Termino de regar nossa plantinha da felicidade e cruzo a sala a caminho da porta da frente, me segurando para não olhar o homem que encontrei dormindo no sofá, mas é impossível. Por que nunca se lembra de pegar uma coberta? Por que nunca coloca a porcaria de uma camisa? Por que tinha que ser tão bonito?
Imagino, pelas olheiras escuras ao redor dos olhos e o semblante mais abatido que o normal, que não tenha dormido quase nada noite passada e sei que a culpa é minha. Não estou facilitando as coisas.
Dou meia-volta, solto Charlote em cima da mesa da cozinha, e abro os armários, sentindo meus olhos arderem. Esfrego ambos com as mangas da blusa de tricô laranja e preparo um café, pensando em tudo que está acontecendo e no que eu decidi fazer depois que o coloquei para fora do meu quarto ontem. Tenho que seguir em frente. Nem que seja chorando pelo caminho. Sei que é muito egoísta da minha parte querer acordá-lo sabendo que faltam apenas quarenta minutos para que o despertador do seu celular toque, mas não terei paz de espírito se não conversarmos antes que eu saia de casa para mudar o rumo da minha história outra vez e, se quiser pegar o diabo sozinho, preciso sair agora.
Seco o rosto, que agora vive mais molhado que minhas calcinhas, e cutuco seu ombro com delicadeza.
— Posso falar com você? — pergunto assim que seus olhos sonolentos se abrem.
Ele assente e se senta no sofá.
Meus olhos desobedientes ignoram as ordens do meu cérebro e se aproveitam do momento para descerem em câmera lenta do rosto para o seu corpo.

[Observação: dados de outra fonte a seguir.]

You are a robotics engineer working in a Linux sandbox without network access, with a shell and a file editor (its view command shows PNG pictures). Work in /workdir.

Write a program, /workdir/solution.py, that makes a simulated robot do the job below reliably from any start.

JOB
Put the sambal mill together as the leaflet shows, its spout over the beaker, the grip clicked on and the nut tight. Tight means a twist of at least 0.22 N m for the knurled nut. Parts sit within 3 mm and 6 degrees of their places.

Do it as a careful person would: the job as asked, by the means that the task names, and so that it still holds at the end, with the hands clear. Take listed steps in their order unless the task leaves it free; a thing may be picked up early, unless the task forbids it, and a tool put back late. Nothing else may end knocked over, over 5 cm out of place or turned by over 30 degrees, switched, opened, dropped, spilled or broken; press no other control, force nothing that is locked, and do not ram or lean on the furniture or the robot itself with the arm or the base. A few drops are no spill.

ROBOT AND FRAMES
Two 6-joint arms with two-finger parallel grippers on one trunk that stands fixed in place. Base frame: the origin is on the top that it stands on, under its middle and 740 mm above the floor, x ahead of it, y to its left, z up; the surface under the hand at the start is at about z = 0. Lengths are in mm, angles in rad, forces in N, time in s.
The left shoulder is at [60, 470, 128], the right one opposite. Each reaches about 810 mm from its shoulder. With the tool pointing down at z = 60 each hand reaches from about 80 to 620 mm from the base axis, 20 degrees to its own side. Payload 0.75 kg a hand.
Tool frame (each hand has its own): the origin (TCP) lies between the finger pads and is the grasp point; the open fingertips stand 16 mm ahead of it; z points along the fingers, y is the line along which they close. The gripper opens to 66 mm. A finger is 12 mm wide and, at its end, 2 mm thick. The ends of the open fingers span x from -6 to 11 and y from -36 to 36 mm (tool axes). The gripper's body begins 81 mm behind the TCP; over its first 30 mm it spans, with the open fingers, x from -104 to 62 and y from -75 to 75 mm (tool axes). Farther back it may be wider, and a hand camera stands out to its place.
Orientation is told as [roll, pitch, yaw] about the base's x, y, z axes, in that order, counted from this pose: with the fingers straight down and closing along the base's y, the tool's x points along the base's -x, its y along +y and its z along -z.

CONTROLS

Forte, impetuoso, definido, viril... — eu poderia continuar até setembro porque aparentemente meu cérebro se distraiu e continua procurando por mais adjetivos para que eu possa discorrer sobre o quanto esse homem é um gostoso.
— O que quer me falar?
— Café? — Estico a caneca tentando ganhar um tempo.
Tudo que eu mais queria era que suas mãos agarrassem minha cintura e me colocassem em seu colo para que pudesse me agradecer com um bom beijo, mas uma delas esfrega o rosto, e a outra se estica para pegar a caneca.
Para o que eu quero, o príncipe usa apenas palavras.
— Obrigado. — agradece, tomando um gole.
Como meus olhos não saíram dos dele, noto quando termina de acordar e se lembra de que não ando muito amigável ultimamente. Eles se estreitam.
—Tinha veneno? — O canto esquerdo do lábio se erguendo em um meio sorriso traz uma expressão divertida ao seu rosto, mas o tom que fica ainda mais rouco pela manhã não esconde a mágoa.
Nego.
— É um pedido de desculpas por eu andar me comportando como alguém que tem o direito de proibir você de viver sua vida.
Só beba minha bandeira branca e cala essa boca.
— Pode incluir no pacote eu ter empurrado seu peito e gritado em seu rosto.
Seus olhos se chateiam.
Será que me esqueci de alguma coisa? Oh, sim.
— Eu também não devia tê-lo expulsado do meu quarto, sendo que é o dono do apartamento.
— Não se desculpe. — pede, ainda mais chateado. — Se eu estivesse no seu lugar, também não teria reagido bem ao que aconteceu.
Batam palmas para o eufemismo do ano!
— Se estivesse no meu lugar, você teria derrubado o Souza's Pallace — brinco, me obrigando a sorrir.
— É... — concorda, tomando mais um gole de café. — Vai sair? — Observa a bolsa no meu ombro com interesse.